Quels sont les thèmes, les articles qui vous ont le plus exposé ?

Quand on parle de la mafia en Sicile, on pense aux clans de Palerme, de Trapani, de Catane. Mais il y en a une autre, plus riche, qui est celle de Syracuse et Raguse, d’où partent les affaires les plus importantes : les tomates, les aubergines, vont sur toutes les tables d’Europe. Avec mes enquêtes, j’ai mis en lumière le rôle de La Fenice SRL, la société la plus importante du consortium IGP de la tomate de Pachino. Ce consortium est une marque qui permet de garantir la qualité du produit et, avec cette marque, le clan commercialisait ses produits dans toute l’Italie et toute l’Europe. Je travaille sur les agro-mafias qui, après les clans opérant sur les drogues, sont les plus dangereuses au monde. Je raconte des histoires de clans qui distribuent sur les tables des Italiens et des Européens les légumes et les fruits de la Sicile. J’explique qu’acheter ces produits revient à donner de l’argent directement à la mafia. Je ne fais rien d’autre que mettre en lumière ces pratiques en écrivant des articles pour les dénoncer. C’est mon métier. Bien sûr que j’ai peur. Tous les jours.
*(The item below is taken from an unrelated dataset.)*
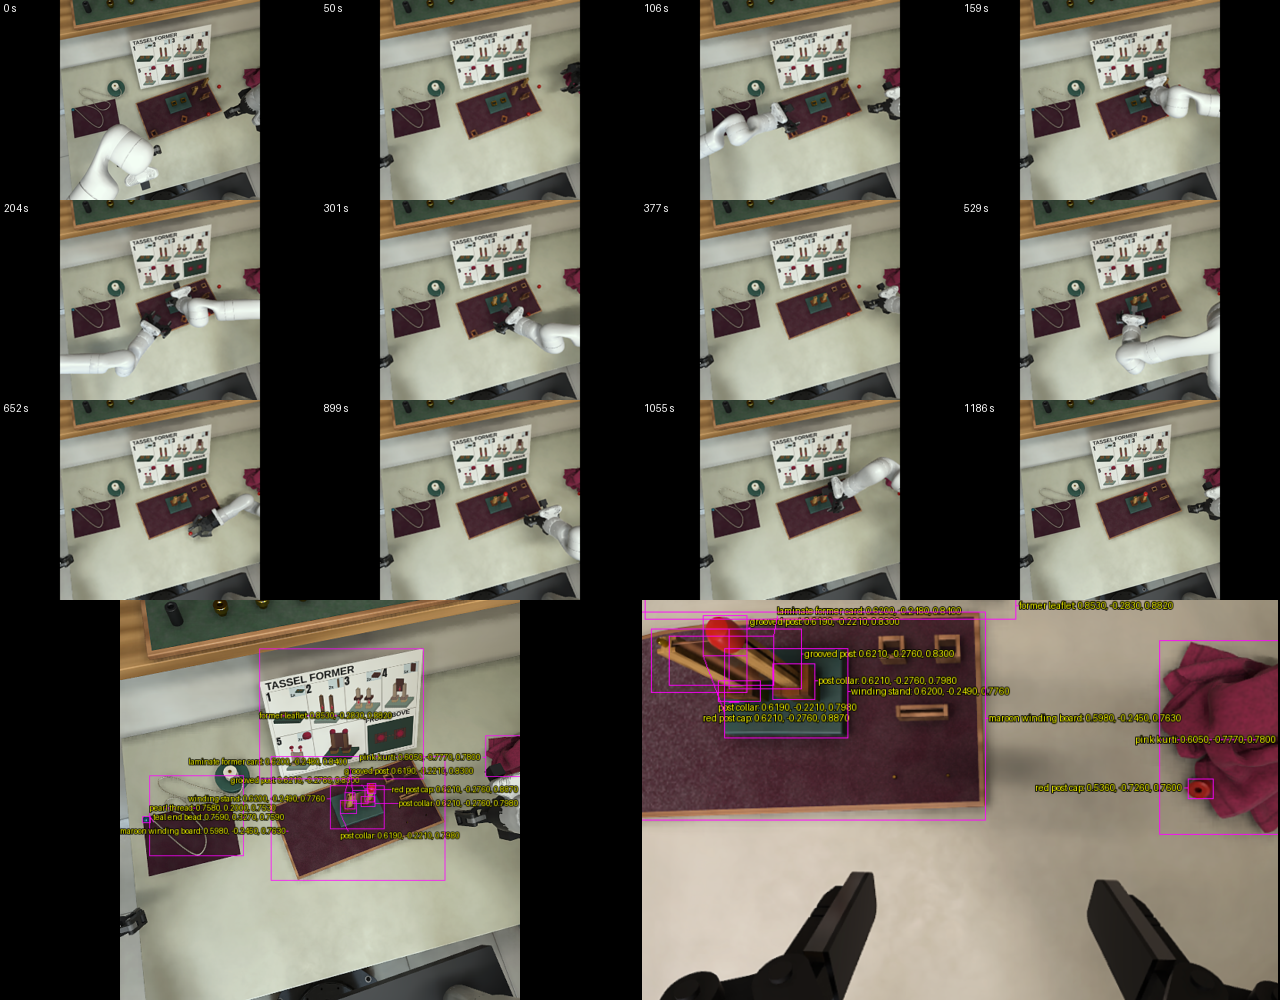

Bien sûr nous travaillons dans la solitude. Mais nous sommes journalistes, nous devons continuer à raconter.

Les mafias sont-elles plus puissantes aujourd’hui ?

Elles font des affaires autrement plus importantes aujourd'hui qu'à l'époque de Borsellino et Falcone. Elles sont pires. Dans les années 90, elles tuaient et tiraient plus à visage découvert et étaient un facteur de désordre. Désormais, les citoyens d'Europe ne se rendent plus compte combien les mafias sont présentes dans nos pays et dangereuses. Elles créent des entreprises et investissent dans des marchés avec l'argent sale, en Allemagne, en France… Elles ont colonisé l'Union européenne. L'Allemagne a réalisé que la mafia calabraise [la 'Ndrangheta] était présente sur son sol à la suite de la tuerie de Duisbourg [six morts en 2007]. Mais elle était là depuis des années. Quand les mafias ne tirent pas à balles réelles, cela signifie qu'elles font des affaires avec notre argent. Et elles sont encore plus dangereuses.

Avec 196 journalistes sous protection, l’Italie est-elle un pays à part ?

L’Italie est l’un des pays en Europe qui a connu le plus grand nombre de victimes journalistes. Ces dernières années, plus d’une dizaine ont été tués par la mafia. La liberté de la presse a toujours été un problème énorme dans notre pays. Elle devrait être le chien de garde de la démocratie. Malheureusement, un peu trop souvent, elle reste un chien de compagnie.